Cellulose acetate electrophoresis is a laboratory technique used for separating mixtures of hemoglobin based on their electrical charge and size.
During this method, hemoglobin samples are placed on a cellulose acetate membrane.

• An electric field is applied causing hemoglobins to migrate at different speeds based on their characteristics.
• Each type of hemoglobin has a unique migration pattern.
• The position where hemoglobins stop gives clues to their identity.

This technique is often used to diagnose various hemoglobin disorders and identify abnormal hemoglobin variants like Hemoglobin E.

Hemoglobin variants are different types of hemoglobin that arise from mutations in the genes responsible for hemoglobin production.
These variants can affect the function and structure of hemoglobin.

• Hemoglobin A is the most common form in adults.
• Hemoglobin A2 is a minor component, typically making up about 2-3% of adult hemoglobin.
• Variants like Hemoglobin S, C, D, and E result from genetic mutations and can have significant clinical implications.

The migration patterns of these variants during electrophoresis help in their identification and diagnosis of related blood disorders.

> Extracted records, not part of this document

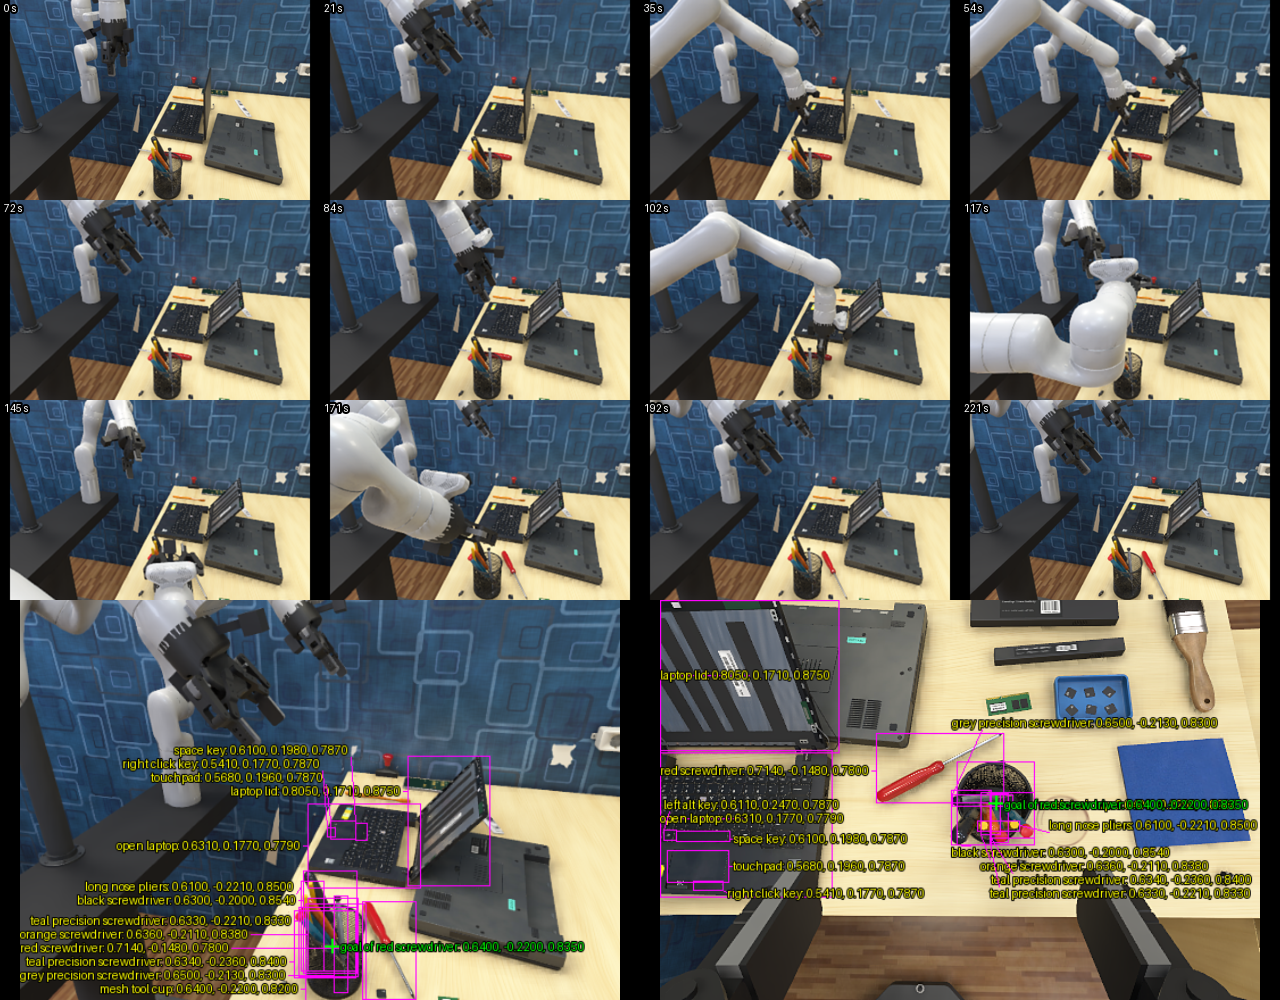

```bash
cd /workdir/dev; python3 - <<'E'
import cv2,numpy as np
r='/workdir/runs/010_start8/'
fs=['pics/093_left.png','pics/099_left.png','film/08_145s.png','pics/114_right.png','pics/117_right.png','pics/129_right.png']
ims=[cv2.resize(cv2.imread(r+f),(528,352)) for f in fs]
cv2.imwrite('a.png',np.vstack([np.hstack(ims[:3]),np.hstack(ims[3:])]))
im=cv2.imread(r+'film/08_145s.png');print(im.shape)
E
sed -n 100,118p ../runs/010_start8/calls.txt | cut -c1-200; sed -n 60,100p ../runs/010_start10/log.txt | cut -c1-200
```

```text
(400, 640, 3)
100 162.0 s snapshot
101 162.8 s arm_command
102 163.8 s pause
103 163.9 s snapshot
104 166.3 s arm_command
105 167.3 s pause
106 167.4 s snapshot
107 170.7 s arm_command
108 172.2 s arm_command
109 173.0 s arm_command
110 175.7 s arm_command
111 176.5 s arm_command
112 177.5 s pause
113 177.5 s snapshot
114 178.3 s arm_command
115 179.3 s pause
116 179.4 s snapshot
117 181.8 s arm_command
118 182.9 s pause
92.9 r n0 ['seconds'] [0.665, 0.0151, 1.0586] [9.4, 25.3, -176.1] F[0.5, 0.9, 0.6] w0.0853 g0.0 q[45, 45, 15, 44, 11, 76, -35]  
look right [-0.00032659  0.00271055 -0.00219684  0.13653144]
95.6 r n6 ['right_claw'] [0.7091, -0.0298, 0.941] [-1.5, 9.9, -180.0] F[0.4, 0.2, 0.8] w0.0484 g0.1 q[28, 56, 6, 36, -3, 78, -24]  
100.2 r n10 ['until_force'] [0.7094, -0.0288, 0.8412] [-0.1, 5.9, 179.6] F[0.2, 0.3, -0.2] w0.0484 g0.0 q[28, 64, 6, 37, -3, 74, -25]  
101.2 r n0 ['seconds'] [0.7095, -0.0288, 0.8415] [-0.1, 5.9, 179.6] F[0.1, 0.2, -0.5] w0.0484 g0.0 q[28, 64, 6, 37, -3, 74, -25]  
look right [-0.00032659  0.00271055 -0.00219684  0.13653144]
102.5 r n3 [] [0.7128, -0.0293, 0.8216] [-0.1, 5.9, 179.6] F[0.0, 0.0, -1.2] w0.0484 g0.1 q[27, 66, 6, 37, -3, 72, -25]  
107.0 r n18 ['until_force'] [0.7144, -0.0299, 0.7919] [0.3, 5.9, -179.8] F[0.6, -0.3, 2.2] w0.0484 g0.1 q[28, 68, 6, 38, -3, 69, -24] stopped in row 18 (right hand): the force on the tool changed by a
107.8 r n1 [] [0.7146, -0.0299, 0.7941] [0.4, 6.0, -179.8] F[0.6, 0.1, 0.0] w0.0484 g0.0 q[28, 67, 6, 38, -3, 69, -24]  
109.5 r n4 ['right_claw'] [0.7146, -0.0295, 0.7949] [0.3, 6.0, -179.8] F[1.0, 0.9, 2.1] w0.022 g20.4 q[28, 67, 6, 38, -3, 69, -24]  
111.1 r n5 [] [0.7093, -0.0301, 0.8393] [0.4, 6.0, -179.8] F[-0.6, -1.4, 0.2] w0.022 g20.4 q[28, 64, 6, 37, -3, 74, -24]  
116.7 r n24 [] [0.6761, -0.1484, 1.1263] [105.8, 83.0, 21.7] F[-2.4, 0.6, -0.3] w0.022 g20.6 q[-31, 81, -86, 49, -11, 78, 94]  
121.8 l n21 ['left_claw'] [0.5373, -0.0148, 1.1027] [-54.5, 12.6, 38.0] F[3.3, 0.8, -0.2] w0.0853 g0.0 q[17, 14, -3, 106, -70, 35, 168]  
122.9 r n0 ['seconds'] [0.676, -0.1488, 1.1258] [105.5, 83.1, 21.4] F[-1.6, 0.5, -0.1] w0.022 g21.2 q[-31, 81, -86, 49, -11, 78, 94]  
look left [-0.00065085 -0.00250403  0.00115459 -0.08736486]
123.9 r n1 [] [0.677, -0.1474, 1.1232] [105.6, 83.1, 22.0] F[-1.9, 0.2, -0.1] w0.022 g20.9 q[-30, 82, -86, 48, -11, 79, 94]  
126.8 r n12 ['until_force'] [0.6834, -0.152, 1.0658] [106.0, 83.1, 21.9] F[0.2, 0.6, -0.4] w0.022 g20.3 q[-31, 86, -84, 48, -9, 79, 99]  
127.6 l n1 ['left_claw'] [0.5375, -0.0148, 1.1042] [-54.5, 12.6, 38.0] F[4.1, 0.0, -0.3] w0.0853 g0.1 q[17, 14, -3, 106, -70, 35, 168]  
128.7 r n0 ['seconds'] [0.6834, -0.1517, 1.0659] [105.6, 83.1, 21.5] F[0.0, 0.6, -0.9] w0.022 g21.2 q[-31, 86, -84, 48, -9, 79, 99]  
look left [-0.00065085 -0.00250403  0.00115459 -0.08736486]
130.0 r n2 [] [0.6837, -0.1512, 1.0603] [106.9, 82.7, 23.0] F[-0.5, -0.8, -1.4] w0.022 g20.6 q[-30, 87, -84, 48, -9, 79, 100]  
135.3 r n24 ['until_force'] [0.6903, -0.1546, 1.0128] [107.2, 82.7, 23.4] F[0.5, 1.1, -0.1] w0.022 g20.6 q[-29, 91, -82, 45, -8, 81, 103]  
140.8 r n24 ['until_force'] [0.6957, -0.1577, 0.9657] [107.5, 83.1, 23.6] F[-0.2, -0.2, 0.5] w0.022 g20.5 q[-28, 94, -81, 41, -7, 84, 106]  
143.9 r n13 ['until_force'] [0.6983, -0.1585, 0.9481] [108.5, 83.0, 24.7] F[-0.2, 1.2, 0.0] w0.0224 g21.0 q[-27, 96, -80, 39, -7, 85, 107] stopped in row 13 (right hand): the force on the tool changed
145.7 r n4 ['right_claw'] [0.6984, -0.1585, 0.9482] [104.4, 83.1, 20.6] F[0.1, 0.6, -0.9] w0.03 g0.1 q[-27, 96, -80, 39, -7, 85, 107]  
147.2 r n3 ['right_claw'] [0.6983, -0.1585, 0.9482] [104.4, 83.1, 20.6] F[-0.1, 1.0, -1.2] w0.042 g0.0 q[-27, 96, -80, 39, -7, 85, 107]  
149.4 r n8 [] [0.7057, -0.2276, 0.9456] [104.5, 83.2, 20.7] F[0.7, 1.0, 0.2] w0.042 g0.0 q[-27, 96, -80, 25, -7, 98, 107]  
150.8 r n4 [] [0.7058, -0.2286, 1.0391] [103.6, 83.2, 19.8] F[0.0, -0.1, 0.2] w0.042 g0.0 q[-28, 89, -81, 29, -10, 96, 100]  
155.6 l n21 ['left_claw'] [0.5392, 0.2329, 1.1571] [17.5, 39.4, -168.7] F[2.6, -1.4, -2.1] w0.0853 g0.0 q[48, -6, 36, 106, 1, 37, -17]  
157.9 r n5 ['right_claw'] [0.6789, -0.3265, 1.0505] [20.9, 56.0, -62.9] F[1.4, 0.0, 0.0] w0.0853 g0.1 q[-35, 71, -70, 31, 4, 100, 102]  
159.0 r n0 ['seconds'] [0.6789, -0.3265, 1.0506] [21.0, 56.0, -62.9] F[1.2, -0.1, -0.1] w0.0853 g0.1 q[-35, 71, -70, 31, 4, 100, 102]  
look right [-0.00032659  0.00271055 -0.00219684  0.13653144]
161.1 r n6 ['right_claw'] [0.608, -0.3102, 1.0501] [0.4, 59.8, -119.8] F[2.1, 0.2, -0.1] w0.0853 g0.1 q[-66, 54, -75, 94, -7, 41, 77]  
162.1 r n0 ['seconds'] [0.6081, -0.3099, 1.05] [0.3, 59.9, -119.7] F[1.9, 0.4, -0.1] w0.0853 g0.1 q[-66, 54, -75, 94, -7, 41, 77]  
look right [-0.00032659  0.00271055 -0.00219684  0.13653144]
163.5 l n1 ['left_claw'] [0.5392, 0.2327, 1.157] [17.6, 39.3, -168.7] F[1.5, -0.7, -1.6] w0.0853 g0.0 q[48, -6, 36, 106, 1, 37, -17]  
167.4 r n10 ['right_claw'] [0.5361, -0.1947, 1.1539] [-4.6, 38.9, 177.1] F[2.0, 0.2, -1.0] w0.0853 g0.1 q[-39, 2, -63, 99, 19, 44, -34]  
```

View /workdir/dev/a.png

Hemoglobin E is an abnormal hemoglobin variant frequently found in people from Southeast Asia.
It results from a mutation in the beta-globin gene. Hemoglobin E has distinctive properties:

• It can migrate in a similar pattern to Hemoglobin A2 during cellulose acetate electrophoresis.
• Patients with Hemoglobin E often have slightly low hemoglobin levels and microcytosis (small red blood cells).
• While generally mild, Hemoglobin E can cause more severe symptoms if inherited with another abnormal hemoglobin variant, like Hemoglobin S.

Understanding Hemoglobin E is crucial for diagnosing and managing associated hemoglobinopathies.

Southeast Asia has a high prevalence of certain hemoglobin abnormalities due to genetic factors.
Common hemoglobin disorders in this region include:

• Hemoglobin E, which is one of the most frequent variants found.
• Thalassemias, a group of inherited conditions that cause the body to produce less hemoglobin and fewer red blood cells.
• Hemoglobin Constant Spring, a less common but significant variant that can cause anemia.

Awareness and diagnosis of these abnormalities are vital for effective treatment and management in affected populations.